19 set 2024

GABI ÁDIE: UM NOVO ROSTO DA ERA DIGITAL ASCENDE NA MODA BRASILEIRA

DO INTERIOR DE MINAS PRO MUNDO, A JOVEM MODELO TRANS CONTA COMO CONCILIA A CARREIRA DE INFLUENCIADORA COM A DE MODELO ATÉ ALCANÇAR AS PRINCIPAIS PASSARELAS DO BRASIL

por MARIA EUGÊNIA GONÇALVES

Aos 21 anos, Gabi Ádie já carrega consigo um currículo invejável como modelo. Em um curto período de tempo, ela já desfilou em quatro temporadas da São Paulo Fashion Week, participou da Semana de Moda de Paris e colaborou com grifes como Carolina Herrera, Paco Rabanne, Yves Saint Laurent e Sephora, dentre outras. Para uma jovem trans que cresceu em uma cidade com menos de 100 mil habitantes, o mundo rapidamente se tornou a sua passarela. 

Natural de Caratinga, município no leste de Minas Gerais, a jovem lutou desde cedo contra o estigma no cotidiano interiorano. Com 1,80m de altura, olhos claros e sobrancelhas marcantes, Gabriela possui uma aparência mesmerizante, mesmo que, no íntimo, tenha uma história semelhante a de muites outres sujeites LGBTQIA+ que cresceram em locais não tão férteis para a construção de suas identidades.

“Passar pela transição é, por si só, muito desafiador.
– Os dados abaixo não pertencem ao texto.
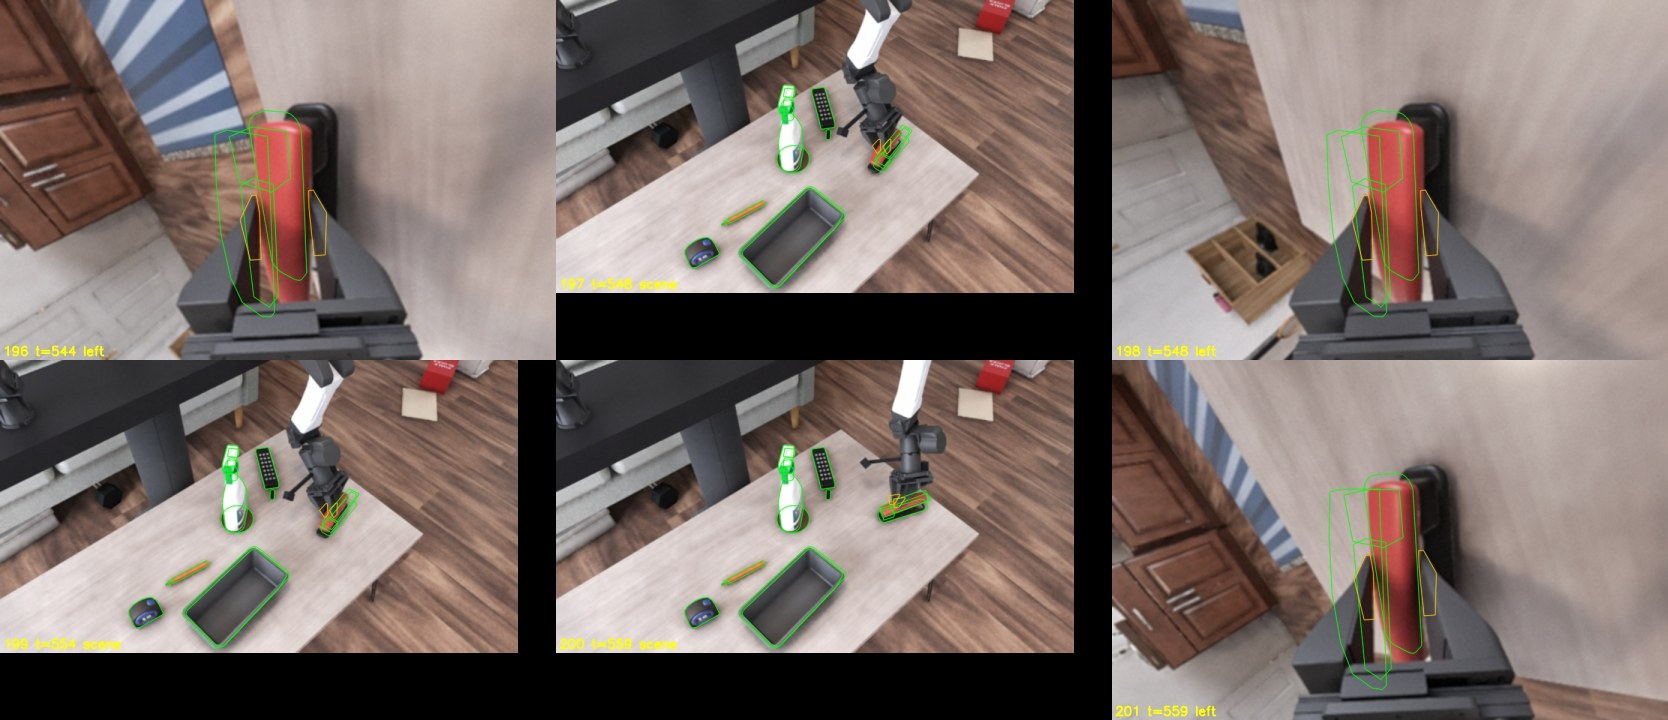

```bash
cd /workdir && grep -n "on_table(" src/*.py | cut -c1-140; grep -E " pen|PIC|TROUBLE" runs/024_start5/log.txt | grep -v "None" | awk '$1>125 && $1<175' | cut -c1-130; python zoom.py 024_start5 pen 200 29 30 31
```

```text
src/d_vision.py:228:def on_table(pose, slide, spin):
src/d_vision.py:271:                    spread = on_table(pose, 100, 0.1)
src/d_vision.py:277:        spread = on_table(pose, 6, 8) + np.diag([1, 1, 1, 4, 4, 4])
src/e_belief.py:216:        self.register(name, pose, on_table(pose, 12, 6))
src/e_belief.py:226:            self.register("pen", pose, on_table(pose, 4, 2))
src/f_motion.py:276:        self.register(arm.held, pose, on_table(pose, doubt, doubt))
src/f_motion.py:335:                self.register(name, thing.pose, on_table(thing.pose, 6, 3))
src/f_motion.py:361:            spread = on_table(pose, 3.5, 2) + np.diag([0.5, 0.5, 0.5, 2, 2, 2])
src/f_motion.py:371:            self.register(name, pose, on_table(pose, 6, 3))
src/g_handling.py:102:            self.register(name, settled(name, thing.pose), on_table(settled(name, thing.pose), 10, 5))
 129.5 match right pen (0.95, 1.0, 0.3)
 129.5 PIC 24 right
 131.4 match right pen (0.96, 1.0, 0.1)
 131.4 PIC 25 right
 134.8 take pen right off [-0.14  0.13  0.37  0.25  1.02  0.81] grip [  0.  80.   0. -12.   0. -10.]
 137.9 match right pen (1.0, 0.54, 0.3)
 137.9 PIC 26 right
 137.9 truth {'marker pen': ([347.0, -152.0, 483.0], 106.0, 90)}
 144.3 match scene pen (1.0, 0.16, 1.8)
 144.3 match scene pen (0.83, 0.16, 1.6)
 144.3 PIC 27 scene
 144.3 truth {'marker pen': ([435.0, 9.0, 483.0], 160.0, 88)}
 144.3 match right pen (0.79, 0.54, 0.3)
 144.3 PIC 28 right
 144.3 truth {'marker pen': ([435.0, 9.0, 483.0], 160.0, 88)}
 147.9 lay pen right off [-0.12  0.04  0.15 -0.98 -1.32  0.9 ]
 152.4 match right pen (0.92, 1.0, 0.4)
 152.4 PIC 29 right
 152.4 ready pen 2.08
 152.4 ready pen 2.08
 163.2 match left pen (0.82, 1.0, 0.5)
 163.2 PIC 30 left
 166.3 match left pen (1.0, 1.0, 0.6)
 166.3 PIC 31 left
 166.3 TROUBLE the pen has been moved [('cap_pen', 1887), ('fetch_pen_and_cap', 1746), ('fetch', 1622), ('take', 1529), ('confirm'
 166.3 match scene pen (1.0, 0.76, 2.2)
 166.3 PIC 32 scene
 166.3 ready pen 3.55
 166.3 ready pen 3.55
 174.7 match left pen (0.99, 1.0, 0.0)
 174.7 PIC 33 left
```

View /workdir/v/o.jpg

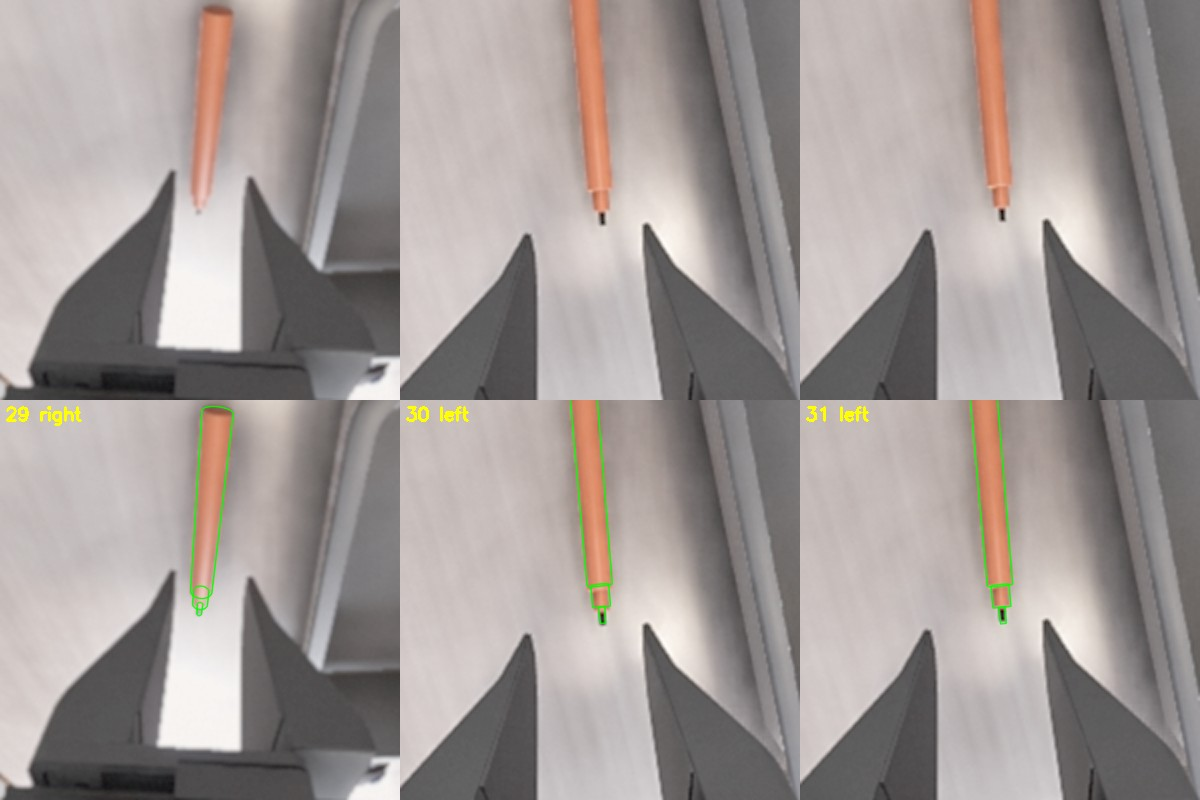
Estando numa cidade pequena, tudo fica mais difícil ainda”, confessa, em entrevista exclusiva à Híbrida.

Gabi Ádie (Foto: Thom Fox)

A presença de modelos trans na moda não é exatamente novidade. No Brasil, Roberta Close fez o seu legado durante os anos 1980 como a primeira mulher transexual a estampar a capa da Playboy e a conseguir espaço na mídia. Uma década depois, a “sex symbol” chegou a desfilar para estilistas renomados, como Thierry Mugler e Jean Paul Gaultier, consolidando seu status de ícone.

Décadas depois, a representatividade trans na moda aumentou significativamente. Leandra Medeiros Cerezo, a Lea T, emergiu como uma sensação global no século XXI. A mineira não apenas brilhou desfilando em incontáveis desfiles de alta-costura, mas também apareceu em capas de revistas e se tornou a primeira modelo trans a ser embaixadora global de uma marca de cosméticos, a Redken, do Grupo L’Oréal.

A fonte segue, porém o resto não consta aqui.